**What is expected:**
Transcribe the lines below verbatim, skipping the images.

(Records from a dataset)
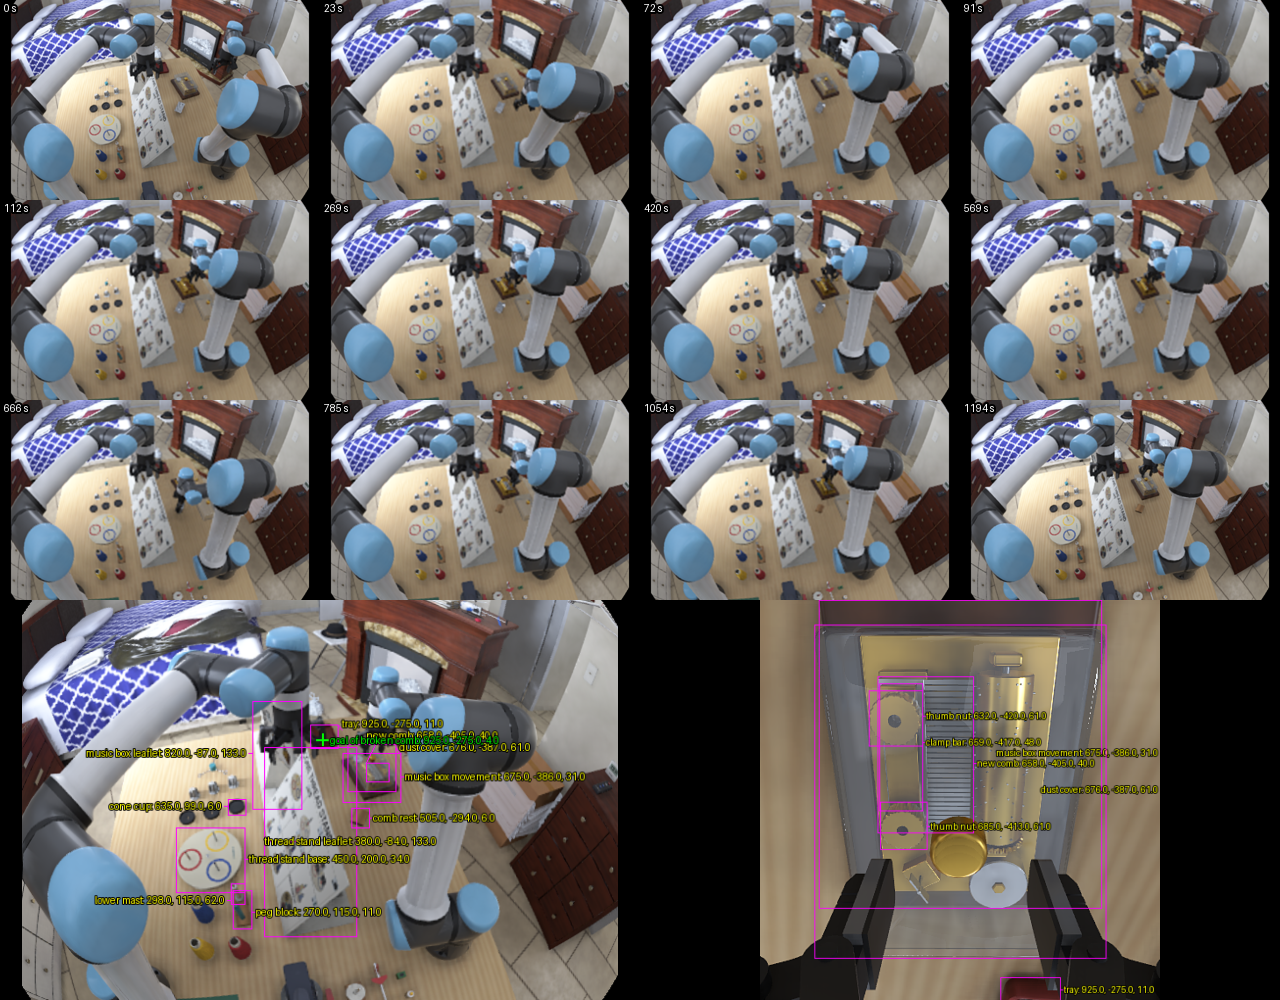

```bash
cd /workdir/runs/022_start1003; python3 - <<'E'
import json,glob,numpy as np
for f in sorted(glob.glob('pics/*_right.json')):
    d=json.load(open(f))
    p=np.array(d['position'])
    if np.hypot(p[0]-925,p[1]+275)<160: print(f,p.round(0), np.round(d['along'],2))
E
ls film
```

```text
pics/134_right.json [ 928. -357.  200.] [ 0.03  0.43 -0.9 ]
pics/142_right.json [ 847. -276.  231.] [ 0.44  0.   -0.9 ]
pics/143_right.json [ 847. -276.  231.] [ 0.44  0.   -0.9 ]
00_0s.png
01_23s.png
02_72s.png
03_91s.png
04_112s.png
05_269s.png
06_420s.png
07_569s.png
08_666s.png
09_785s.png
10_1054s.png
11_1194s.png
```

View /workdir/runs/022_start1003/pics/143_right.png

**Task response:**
```bash
cd /workdir/runs/022_start1003; python3 - <<'E'
import json,glob,numpy as np
for f in sorted(glob.glob('pics/*_right.json')):
    d=json.load(open(f))
    p=np.array(d['position'])
    if np.hypot(p[0]-925,p[1]+275)<160: print(f,p.round(0), np.round(d['along'],2))
E
ls film
```

```text
pics/134_right.json [ 928. -357.  200.] [ 0.03  0.43 -0.9 ]
pics/142_right.json [ 847. -276.  231.] [ 0.44  0.   -0.9 ]
pics/143_right.json [ 847. -276.  231.] [ 0.44  0.   -0.9 ]
00_0s.png
01_23s.png
02_72s.png
03_91s.png
04_112s.png
05_269s.png
06_420s.png
07_569s.png
08_666s.png
09_785s.png
10_1054s.png
11_1194s.png
```

View /workdir/runs/022_start1003/pics/143_right.png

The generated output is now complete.